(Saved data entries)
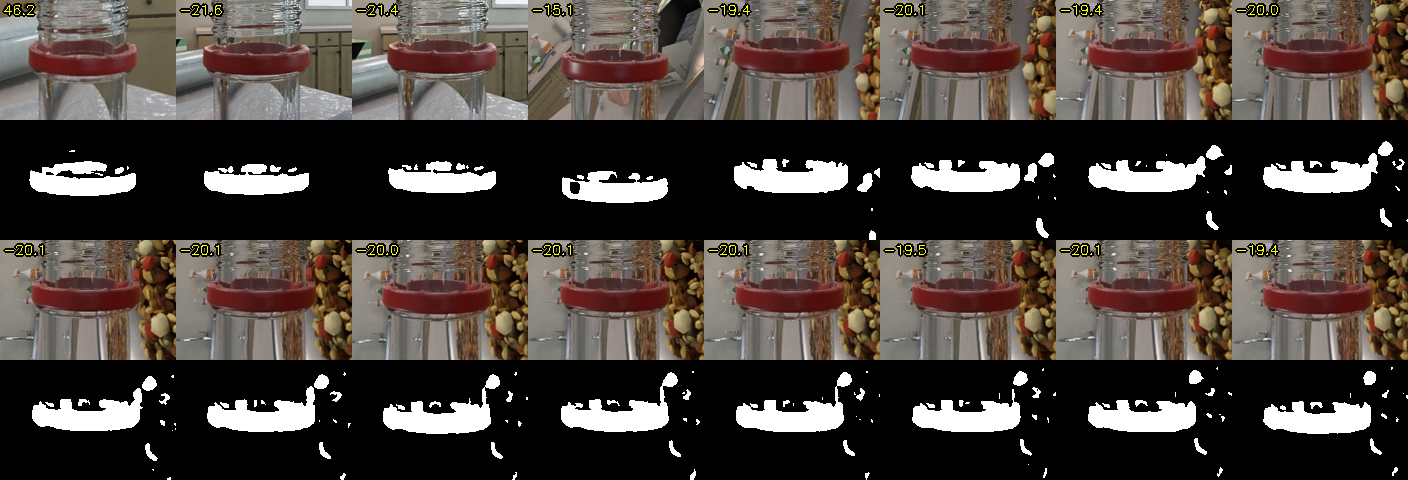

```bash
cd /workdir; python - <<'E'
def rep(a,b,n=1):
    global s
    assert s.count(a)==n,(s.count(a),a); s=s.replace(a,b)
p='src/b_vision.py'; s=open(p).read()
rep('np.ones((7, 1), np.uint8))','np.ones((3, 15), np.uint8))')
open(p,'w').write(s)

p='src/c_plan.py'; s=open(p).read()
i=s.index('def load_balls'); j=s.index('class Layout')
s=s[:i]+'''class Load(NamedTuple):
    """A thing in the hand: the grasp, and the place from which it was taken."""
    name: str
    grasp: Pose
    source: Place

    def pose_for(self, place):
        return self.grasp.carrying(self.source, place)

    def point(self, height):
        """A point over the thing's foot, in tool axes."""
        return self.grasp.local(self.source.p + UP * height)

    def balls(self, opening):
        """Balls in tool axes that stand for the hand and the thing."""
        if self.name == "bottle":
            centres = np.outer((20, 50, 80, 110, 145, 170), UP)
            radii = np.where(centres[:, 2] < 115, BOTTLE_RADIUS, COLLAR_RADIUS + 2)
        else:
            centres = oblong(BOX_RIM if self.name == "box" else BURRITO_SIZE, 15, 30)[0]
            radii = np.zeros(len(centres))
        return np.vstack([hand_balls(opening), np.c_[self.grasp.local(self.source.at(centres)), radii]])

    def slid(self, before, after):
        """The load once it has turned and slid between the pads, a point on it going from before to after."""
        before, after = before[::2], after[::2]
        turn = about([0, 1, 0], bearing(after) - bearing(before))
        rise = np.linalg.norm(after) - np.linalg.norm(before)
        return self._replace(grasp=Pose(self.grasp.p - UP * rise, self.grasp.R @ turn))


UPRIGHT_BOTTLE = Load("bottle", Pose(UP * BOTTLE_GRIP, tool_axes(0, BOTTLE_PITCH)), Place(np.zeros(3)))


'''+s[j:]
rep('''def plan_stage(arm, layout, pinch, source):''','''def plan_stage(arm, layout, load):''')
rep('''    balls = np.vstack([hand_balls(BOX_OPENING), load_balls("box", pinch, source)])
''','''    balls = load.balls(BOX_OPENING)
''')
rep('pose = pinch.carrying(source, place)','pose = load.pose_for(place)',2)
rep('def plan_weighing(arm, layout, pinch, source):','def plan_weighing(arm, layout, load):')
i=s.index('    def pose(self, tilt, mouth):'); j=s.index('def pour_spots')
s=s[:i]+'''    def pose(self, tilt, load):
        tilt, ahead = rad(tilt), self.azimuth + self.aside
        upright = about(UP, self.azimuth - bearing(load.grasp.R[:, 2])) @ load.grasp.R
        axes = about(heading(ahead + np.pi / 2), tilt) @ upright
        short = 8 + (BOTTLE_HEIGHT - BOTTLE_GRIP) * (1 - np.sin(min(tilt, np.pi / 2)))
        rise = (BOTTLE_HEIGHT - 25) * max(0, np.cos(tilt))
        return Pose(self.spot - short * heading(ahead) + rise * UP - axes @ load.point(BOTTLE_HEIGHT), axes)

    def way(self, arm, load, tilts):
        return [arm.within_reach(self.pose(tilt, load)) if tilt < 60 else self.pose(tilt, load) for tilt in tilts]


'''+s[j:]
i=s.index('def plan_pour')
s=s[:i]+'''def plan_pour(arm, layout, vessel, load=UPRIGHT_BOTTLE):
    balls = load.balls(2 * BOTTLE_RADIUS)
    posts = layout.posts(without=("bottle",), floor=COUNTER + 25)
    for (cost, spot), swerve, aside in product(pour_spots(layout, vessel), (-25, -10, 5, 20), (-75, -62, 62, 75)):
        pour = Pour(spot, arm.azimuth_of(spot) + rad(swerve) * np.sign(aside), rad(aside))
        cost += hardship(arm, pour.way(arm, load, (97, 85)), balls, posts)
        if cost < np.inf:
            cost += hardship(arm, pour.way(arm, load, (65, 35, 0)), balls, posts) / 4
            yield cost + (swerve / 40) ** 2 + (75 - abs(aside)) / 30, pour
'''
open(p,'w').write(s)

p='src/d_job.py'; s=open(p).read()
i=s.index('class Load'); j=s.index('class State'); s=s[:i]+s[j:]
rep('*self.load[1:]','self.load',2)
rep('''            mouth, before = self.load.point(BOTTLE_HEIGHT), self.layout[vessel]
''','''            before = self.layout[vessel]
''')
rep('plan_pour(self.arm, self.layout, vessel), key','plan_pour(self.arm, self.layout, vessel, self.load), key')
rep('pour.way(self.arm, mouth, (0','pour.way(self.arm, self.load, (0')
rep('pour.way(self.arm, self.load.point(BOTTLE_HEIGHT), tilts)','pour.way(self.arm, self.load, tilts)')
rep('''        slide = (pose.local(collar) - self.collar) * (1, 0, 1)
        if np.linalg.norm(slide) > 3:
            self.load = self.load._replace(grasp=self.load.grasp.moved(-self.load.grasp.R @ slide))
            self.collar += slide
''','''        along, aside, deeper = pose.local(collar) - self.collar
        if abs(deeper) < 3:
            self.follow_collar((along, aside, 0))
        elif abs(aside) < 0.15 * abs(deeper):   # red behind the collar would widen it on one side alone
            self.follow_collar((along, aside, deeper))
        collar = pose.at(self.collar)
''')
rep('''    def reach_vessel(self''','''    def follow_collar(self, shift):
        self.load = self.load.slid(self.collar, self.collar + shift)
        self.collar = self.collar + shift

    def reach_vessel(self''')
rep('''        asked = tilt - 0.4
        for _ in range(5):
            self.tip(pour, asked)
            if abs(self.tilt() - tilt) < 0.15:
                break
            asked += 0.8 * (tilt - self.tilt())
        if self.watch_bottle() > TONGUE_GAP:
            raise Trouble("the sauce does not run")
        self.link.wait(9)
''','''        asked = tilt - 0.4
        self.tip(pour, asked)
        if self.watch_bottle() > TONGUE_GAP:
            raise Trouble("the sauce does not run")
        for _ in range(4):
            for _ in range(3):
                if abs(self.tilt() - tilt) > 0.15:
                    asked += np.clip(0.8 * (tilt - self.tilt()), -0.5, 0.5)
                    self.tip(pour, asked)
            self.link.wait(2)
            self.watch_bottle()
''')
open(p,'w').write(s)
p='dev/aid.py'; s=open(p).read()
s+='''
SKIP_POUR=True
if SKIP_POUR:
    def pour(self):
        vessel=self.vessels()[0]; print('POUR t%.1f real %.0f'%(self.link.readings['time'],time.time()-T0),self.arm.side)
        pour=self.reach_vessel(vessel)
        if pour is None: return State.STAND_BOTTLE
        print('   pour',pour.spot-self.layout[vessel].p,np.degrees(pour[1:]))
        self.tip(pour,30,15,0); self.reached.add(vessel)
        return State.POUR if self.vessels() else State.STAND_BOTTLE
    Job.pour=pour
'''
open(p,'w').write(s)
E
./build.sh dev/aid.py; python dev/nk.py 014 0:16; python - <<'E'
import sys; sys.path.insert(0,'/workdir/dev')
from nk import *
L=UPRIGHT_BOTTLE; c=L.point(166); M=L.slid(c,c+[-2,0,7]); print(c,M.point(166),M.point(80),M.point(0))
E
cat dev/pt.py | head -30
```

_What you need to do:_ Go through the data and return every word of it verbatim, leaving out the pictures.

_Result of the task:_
```bash
cd /workdir; python - <<'E'
def rep(a,b,n=1):
    global s
    assert s.count(a)==n,(s.count(a),a); s=s.replace(a,b)
p='src/b_vision.py'; s=open(p).read()
rep('np.ones((7, 1), np.uint8))','np.ones((3, 15), np.uint8))')
open(p,'w').write(s)

p='src/c_plan.py'; s=open(p).read()
i=s.index('def load_balls'); j=s.index('class Layout')
s=s[:i]+'''class Load(NamedTuple):
    """A thing in the hand: the grasp, and the place from which it was taken."""
    name: str
    grasp: Pose
    source: Place

    def pose_for(self, place):
        return self.grasp.carrying(self.source, place)

    def point(self, height):
        """A point over the thing's foot, in tool axes."""
        return self.grasp.local(self.source.p + UP * height)

    def balls(self, opening):
        """Balls in tool axes that stand for the hand and the thing."""
        if self.name == "bottle":
            centres = np.outer((20, 50, 80, 110, 145, 170), UP)
            radii = np.where(centres[:, 2] < 115, BOTTLE_RADIUS, COLLAR_RADIUS + 2)
        else:
            centres = oblong(BOX_RIM if self.name == "box" else BURRITO_SIZE, 15, 30)[0]
            radii = np.zeros(len(centres))
        return np.vstack([hand_balls(opening), np.c_[self.grasp.local(self.source.at(centres)), radii]])

    def slid(self, before, after):
        """The load once it has turned and slid between the pads, a point on it going from before to after."""
        before, after = before[::2], after[::2]
        turn = about([0, 1, 0], bearing(after) - bearing(before))
        rise = np.linalg.norm(after) - np.linalg.norm(before)
        return self._replace(grasp=Pose(self.grasp.p - UP * rise, self.grasp.R @ turn))


UPRIGHT_BOTTLE = Load("bottle", Pose(UP * BOTTLE_GRIP, tool_axes(0, BOTTLE_PITCH)), Place(np.zeros(3)))


'''+s[j:]
rep('''def plan_stage(arm, layout, pinch, source):''','''def plan_stage(arm, layout, load):''')
rep('''    balls = np.vstack([hand_balls(BOX_OPENING), load_balls("box", pinch, source)])
''','''    balls = load.balls(BOX_OPENING)
''')
rep('pose = pinch.carrying(source, place)','pose = load.pose_for(place)',2)
rep('def plan_weighing(arm, layout, pinch, source):','def plan_weighing(arm, layout, load):')
i=s.index('    def pose(self, tilt, mouth):'); j=s.index('def pour_spots')
s=s[:i]+'''    def pose(self, tilt, load):
        tilt, ahead = rad(tilt), self.azimuth + self.aside
        upright = about(UP, self.azimuth - bearing(load.grasp.R[:, 2])) @ load.grasp.R
        axes = about(heading(ahead + np.pi / 2), tilt) @ upright
        short = 8 + (BOTTLE_HEIGHT - BOTTLE_GRIP) * (1 - np.sin(min(tilt, np.pi / 2)))
        rise = (BOTTLE_HEIGHT - 25) * max(0, np.cos(tilt))
        return Pose(self.spot - short * heading(ahead) + rise * UP - axes @ load.point(BOTTLE_HEIGHT), axes)

    def way(self, arm, load, tilts):
        return [arm.within_reach(self.pose(tilt, load)) if tilt < 60 else self.pose(tilt, load) for tilt in tilts]


'''+s[j:]
i=s.index('def plan_pour')
s=s[:i]+'''def plan_pour(arm, layout, vessel, load=UPRIGHT_BOTTLE):
    balls = load.balls(2 * BOTTLE_RADIUS)
    posts = layout.posts(without=("bottle",), floor=COUNTER + 25)
    for (cost, spot), swerve, aside in product(pour_spots(layout, vessel), (-25, -10, 5, 20), (-75, -62, 62, 75)):
        pour = Pour(spot, arm.azimuth_of(spot) + rad(swerve) * np.sign(aside), rad(aside))
        cost += hardship(arm, pour.way(arm, load, (97, 85)), balls, posts)
        if cost < np.inf:
            cost += hardship(arm, pour.way(arm, load, (65, 35, 0)), balls, posts) / 4
            yield cost + (swerve / 40) ** 2 + (75 - abs(aside)) / 30, pour
'''
open(p,'w').write(s)

p='src/d_job.py'; s=open(p).read()
i=s.index('class Load'); j=s.index('class State'); s=s[:i]+s[j:]
rep('*self.load[1:]','self.load',2)
rep('''            mouth, before = self.load.point(BOTTLE_HEIGHT), self.layout[vessel]
''','''            before = self.layout[vessel]
''')
rep('plan_pour(self.arm, self.layout, vessel), key','plan_pour(self.arm, self.layout, vessel, self.load), key')
rep('pour.way(self.arm, mouth, (0','pour.way(self.arm, self.load, (0')
rep('pour.way(self.arm, self.load.point(BOTTLE_HEIGHT), tilts)','pour.way(self.arm, self.load, tilts)')
rep('''        slide = (pose.local(collar) - self.collar) * (1, 0, 1)
        if np.linalg.norm(slide) > 3:
            self.load = self.load._replace(grasp=self.load.grasp.moved(-self.load.grasp.R @ slide))
            self.collar += slide
''','''        along, aside, deeper = pose.local(collar) - self.collar
        if abs(deeper) < 3:
            self.follow_collar((along, aside, 0))
        elif abs(aside) < 0.15 * abs(deeper):   # red behind the collar would widen it on one side alone
            self.follow_collar((along, aside, deeper))
        collar = pose.at(self.collar)
''')
rep('''    def reach_vessel(self''','''    def follow_collar(self, shift):
        self.load = self.load.slid(self.collar, self.collar + shift)
        self.collar = self.collar + shift

    def reach_vessel(self''')
rep('''        asked = tilt - 0.4
        for _ in range(5):
            self.tip(pour, asked)
            if abs(self.tilt() - tilt) < 0.15:
                break
            asked += 0.8 * (tilt - self.tilt())
        if self.watch_bottle() > TONGUE_GAP:
            raise Trouble("the sauce does not run")
        self.link.wait(9)
''','''        asked = tilt - 0.4
        self.tip(pour, asked)
        if self.watch_bottle() > TONGUE_GAP:
            raise Trouble("the sauce does not run")
        for _ in range(4):
            for _ in range(3):
                if abs(self.tilt() - tilt) > 0.15:
                    asked += np.clip(0.8 * (tilt - self.tilt()), -0.5, 0.5)
                    self.tip(pour, asked)
            self.link.wait(2)
            self.watch_bottle()
''')
open(p,'w').write(s)
p='dev/aid.py'; s=open(p).read()
s+='''
SKIP_POUR=True
if SKIP_POUR:
    def pour(self):
        vessel=self.vessels()[0]; print('POUR t%.1f real %.0f'%(self.link.readings['time'],time.time()-T0),self.arm.side)
        pour=self.reach_vessel(vessel)
        if pour is None: return State.STAND_BOTTLE
        print('   pour',pour.spot-self.layout[vessel].p,np.degrees(pour[1:]))
        self.tip(pour,30,15,0); self.reached.add(vessel)
        return State.POUR if self.vessels() else State.STAND_BOTTLE
    Job.pour=pour
'''
open(p,'w').write(s)
E
./build.sh dev/aid.py; python dev/nk.py 014 0:16; python - <<'E'
import sys; sys.path.insert(0,'/workdir/dev')
from nk import *
L=UPRIGHT_BOTTLE; c=L.point(166); M=L.slid(c,c+[-2,0,7]); print(c,M.point(166),M.point(80),M.point(0))
E
cat dev/pt.py | head -30
```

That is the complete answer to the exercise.